Os fiéis cristãos são companheiros de viagem e contam com o acompanhamento invisível de Jesus em todas as vicissitudes da vida. É muito elucidativa a este propósito a experiência das duas viagens dos discípulos de Emaús narrada por S. Lucas (24, 13-35). É assim que a nossa viagem pode ser acompanhada, iluminada e fortalecida pela presença e ajuda de Jesus vivo. Escolhamos viajar na vida com Ele. “Descobriremos que não há imprevisto, não há subida, não há noite que não se possa enfrentar com Jesus” (Papa Francisco, Regina Caeli, 26/4/2020).

A viagem cristã não se pode fazer sozinho. Faz-se em companhia, é simultânea e inseparavelmente pessoal e comunitária. Se o quisermos aceitar, a Igreja, os irmãos na fé e a família cristã prestam-nos oportuno acompanhamento e nós também o fazemos em relação a eles. Caminhamos em Igreja e com a sua ajuda, formação e sustento.

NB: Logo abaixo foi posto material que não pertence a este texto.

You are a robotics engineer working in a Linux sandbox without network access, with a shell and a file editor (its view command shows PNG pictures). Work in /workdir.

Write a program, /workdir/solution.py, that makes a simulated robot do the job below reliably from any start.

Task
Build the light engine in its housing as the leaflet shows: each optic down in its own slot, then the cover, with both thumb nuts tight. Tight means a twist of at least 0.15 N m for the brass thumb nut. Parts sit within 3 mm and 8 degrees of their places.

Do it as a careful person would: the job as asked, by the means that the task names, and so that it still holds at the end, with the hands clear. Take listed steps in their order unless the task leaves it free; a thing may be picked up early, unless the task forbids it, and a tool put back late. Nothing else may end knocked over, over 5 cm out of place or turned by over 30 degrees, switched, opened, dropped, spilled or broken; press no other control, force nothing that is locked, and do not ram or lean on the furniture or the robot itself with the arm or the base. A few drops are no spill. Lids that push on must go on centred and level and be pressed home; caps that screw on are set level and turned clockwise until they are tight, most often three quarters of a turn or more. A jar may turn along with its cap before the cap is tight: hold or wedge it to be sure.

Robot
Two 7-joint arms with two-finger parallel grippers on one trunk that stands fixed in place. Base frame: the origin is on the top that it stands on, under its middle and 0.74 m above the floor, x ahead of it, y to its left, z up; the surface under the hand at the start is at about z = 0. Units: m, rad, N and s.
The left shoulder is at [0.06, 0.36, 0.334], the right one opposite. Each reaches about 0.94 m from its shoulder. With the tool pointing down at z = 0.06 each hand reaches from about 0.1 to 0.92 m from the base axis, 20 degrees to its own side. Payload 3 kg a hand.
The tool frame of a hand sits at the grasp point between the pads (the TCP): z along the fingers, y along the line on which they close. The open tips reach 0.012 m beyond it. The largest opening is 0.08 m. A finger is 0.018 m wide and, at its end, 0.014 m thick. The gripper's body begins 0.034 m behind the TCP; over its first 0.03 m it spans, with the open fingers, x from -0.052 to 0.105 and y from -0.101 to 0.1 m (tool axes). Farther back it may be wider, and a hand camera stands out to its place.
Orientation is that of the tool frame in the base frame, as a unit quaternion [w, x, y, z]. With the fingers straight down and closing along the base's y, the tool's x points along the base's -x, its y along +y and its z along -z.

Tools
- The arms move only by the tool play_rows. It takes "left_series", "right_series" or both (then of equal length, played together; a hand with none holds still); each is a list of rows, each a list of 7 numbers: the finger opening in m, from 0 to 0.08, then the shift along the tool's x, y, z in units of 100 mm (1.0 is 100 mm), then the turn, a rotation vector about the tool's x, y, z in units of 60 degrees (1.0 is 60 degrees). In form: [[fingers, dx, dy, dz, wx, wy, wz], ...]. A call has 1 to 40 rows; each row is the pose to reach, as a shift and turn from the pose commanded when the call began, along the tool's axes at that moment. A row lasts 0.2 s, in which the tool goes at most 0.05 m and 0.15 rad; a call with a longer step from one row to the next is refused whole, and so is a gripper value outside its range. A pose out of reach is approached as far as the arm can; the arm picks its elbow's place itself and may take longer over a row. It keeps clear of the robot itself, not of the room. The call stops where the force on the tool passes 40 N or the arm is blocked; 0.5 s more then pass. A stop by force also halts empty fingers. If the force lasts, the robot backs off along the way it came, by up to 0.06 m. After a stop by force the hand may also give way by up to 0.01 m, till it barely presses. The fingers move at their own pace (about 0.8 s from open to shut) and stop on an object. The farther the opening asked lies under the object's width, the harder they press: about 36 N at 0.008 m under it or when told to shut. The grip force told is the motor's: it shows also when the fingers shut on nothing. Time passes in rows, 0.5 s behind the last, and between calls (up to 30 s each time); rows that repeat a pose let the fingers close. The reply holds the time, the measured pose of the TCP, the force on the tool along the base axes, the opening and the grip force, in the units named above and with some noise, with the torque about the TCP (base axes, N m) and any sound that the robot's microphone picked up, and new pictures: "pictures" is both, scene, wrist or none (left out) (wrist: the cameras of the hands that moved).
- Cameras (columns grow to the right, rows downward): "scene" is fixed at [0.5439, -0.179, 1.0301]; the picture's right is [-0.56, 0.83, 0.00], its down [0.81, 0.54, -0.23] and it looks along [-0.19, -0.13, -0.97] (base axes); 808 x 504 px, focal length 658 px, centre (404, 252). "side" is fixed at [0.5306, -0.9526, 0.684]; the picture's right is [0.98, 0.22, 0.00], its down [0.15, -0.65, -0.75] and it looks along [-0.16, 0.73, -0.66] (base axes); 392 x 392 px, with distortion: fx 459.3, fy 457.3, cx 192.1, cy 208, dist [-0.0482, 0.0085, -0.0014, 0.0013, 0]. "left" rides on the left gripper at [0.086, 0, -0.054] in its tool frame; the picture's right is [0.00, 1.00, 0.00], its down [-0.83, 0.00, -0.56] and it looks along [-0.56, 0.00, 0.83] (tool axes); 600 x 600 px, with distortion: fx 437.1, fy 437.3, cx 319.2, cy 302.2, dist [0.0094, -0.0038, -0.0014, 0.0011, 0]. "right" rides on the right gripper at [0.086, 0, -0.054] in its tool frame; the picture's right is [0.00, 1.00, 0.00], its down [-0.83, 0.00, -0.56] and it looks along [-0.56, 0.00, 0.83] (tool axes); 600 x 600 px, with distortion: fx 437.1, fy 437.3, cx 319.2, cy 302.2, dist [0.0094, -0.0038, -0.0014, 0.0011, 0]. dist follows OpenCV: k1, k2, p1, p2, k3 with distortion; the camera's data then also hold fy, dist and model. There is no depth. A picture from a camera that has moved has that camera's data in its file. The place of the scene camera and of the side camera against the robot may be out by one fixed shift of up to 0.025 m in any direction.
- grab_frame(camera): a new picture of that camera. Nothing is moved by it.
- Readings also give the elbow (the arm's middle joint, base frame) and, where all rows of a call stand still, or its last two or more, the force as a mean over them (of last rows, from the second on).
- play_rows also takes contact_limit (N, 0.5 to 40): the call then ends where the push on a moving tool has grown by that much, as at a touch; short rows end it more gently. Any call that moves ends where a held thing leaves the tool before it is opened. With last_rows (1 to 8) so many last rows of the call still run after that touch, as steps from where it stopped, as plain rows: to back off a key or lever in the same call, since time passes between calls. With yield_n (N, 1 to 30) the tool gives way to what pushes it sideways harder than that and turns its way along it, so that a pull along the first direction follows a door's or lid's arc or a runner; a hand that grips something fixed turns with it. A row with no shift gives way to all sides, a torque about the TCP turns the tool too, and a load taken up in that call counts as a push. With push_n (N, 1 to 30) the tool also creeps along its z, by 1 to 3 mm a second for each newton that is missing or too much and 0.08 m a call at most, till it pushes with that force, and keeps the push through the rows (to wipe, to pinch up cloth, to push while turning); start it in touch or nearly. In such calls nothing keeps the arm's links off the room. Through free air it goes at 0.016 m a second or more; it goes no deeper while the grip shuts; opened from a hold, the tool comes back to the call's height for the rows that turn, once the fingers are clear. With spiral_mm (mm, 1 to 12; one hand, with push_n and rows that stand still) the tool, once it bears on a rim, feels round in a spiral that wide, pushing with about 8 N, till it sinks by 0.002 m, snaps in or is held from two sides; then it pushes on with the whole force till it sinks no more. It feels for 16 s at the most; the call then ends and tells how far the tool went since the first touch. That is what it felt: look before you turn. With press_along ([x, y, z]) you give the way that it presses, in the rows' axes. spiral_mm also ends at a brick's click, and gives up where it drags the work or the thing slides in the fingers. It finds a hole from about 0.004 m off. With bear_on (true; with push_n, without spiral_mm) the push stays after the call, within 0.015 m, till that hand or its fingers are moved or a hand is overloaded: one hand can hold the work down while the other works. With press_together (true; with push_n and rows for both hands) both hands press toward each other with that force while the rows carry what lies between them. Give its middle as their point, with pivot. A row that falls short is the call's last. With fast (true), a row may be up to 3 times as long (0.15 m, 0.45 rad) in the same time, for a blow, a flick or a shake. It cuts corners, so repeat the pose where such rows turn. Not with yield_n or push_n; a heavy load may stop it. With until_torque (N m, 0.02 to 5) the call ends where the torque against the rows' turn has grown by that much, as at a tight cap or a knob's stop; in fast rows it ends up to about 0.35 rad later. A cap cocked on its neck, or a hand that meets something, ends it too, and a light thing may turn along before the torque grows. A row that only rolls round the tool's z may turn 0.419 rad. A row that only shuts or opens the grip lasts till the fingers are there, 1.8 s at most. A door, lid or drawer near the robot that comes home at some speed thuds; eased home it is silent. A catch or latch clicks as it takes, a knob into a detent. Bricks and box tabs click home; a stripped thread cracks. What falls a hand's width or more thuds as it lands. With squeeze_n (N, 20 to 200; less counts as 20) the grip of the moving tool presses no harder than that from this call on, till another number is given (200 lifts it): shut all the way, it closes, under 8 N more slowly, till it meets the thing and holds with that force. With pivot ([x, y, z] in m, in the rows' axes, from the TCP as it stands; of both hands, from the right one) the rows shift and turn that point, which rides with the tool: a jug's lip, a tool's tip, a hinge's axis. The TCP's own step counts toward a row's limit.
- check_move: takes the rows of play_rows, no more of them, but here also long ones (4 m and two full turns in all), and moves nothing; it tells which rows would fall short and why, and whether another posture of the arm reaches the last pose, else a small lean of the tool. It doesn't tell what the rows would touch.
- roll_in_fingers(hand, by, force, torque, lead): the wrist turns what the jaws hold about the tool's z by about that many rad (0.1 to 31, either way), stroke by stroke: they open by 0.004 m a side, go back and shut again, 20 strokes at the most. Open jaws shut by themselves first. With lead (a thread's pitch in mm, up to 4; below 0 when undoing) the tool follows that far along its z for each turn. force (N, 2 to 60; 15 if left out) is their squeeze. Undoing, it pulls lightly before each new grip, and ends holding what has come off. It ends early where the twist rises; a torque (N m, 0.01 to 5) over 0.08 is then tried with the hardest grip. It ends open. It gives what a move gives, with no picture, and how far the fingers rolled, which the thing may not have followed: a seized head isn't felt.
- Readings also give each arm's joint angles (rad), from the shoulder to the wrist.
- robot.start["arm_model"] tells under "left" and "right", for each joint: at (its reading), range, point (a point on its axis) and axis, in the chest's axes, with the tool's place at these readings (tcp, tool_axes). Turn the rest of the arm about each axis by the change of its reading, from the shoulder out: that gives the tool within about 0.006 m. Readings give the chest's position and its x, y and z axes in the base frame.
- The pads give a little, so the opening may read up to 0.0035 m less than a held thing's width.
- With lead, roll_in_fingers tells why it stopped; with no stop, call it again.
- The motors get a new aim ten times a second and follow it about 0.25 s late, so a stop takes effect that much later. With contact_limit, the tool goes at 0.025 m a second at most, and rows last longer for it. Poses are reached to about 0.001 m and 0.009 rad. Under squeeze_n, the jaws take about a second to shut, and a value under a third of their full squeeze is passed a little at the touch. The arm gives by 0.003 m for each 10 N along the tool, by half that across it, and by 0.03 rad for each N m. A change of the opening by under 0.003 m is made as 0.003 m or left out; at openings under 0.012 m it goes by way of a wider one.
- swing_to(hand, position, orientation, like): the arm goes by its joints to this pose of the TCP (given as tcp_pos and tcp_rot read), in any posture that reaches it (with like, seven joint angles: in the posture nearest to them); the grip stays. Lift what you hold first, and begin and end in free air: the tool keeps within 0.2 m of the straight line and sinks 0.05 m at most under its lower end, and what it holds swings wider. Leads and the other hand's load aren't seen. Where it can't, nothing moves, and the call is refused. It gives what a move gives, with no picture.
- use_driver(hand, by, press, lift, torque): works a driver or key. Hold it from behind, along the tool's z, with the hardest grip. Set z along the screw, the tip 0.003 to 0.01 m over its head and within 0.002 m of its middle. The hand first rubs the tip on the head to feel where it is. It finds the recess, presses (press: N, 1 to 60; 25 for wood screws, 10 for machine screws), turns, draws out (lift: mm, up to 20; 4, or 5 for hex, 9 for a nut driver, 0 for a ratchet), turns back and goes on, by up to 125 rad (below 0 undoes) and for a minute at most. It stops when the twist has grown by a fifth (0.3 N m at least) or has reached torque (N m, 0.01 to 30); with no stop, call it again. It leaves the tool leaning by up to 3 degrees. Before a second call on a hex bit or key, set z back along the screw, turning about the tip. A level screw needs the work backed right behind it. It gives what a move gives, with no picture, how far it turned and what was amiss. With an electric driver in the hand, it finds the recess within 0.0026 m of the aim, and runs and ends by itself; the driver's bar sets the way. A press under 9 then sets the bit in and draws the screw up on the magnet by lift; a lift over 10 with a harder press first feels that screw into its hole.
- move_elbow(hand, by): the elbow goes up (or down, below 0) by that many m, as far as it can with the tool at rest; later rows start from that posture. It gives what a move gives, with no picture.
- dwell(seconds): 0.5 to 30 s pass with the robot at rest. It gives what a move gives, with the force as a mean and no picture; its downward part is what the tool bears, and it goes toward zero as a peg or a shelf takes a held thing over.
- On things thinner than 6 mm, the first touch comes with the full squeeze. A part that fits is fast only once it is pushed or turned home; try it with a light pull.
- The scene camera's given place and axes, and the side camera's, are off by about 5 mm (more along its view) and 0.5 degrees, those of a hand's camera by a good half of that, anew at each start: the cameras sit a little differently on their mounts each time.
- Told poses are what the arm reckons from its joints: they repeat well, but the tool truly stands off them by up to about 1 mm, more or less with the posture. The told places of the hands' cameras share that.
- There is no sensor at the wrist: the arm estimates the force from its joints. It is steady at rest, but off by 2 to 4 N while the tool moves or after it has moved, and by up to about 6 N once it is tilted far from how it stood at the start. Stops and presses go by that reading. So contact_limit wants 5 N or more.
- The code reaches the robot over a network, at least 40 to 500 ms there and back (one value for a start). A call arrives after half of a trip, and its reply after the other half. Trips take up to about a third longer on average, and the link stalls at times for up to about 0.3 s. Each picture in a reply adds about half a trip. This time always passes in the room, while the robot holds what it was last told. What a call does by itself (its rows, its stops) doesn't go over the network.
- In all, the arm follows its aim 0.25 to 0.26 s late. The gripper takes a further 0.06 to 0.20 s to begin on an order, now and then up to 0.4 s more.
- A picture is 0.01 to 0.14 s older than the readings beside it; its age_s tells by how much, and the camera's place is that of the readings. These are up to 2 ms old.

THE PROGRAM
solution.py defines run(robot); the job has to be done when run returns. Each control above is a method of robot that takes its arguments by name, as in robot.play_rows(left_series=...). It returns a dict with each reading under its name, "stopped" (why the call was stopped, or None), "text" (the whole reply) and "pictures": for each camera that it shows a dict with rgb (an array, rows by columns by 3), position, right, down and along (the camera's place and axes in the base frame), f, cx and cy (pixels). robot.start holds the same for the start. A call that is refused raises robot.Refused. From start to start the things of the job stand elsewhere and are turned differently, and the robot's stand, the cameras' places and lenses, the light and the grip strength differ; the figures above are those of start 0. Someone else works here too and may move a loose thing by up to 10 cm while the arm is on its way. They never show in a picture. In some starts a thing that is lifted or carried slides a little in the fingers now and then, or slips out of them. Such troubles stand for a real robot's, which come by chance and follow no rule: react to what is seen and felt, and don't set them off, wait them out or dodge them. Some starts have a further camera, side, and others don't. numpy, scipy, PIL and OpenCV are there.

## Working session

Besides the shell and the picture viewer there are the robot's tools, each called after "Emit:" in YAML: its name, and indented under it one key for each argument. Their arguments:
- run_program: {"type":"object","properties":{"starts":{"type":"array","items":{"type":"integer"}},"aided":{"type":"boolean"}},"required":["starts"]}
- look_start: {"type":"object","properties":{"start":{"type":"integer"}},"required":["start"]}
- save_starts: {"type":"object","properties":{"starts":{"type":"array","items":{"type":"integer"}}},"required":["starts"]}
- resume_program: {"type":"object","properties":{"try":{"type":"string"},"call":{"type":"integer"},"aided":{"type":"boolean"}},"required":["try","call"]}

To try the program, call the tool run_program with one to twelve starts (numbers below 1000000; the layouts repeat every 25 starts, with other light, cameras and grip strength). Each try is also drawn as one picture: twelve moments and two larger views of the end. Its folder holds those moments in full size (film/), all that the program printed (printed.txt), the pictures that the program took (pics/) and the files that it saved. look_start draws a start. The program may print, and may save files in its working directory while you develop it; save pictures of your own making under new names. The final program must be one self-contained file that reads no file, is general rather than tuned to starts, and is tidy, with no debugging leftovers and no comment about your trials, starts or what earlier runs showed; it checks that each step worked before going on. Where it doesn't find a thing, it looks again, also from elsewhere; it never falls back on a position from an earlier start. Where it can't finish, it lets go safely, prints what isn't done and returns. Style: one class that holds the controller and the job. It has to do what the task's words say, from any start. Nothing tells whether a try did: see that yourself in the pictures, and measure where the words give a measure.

É muito útil ter esta consciência da vida cristã como viagem. Sem ela não crescemos nem progredimos espiritualmente nem temos condições para incarnarmos o Evangelho no mundo e dele sermos testemunhas. A consciência de estarmos em caminho ajuda-nos a ter presente a meta para a qual nos dirigimos, a esperança que nos anima e a perceção de que neste mundo, ao longo do tempo que nos é dado viver, estamos sempre de passagem. Assim seremos mais livres e confiantes. Connosco e diante de nós, há Alguém que nos espera e nos há-de acolher na sua casa, que se torna também a nossa. Esta é a fé e a esperança cristãs que nos animam na viagem da nossa vida.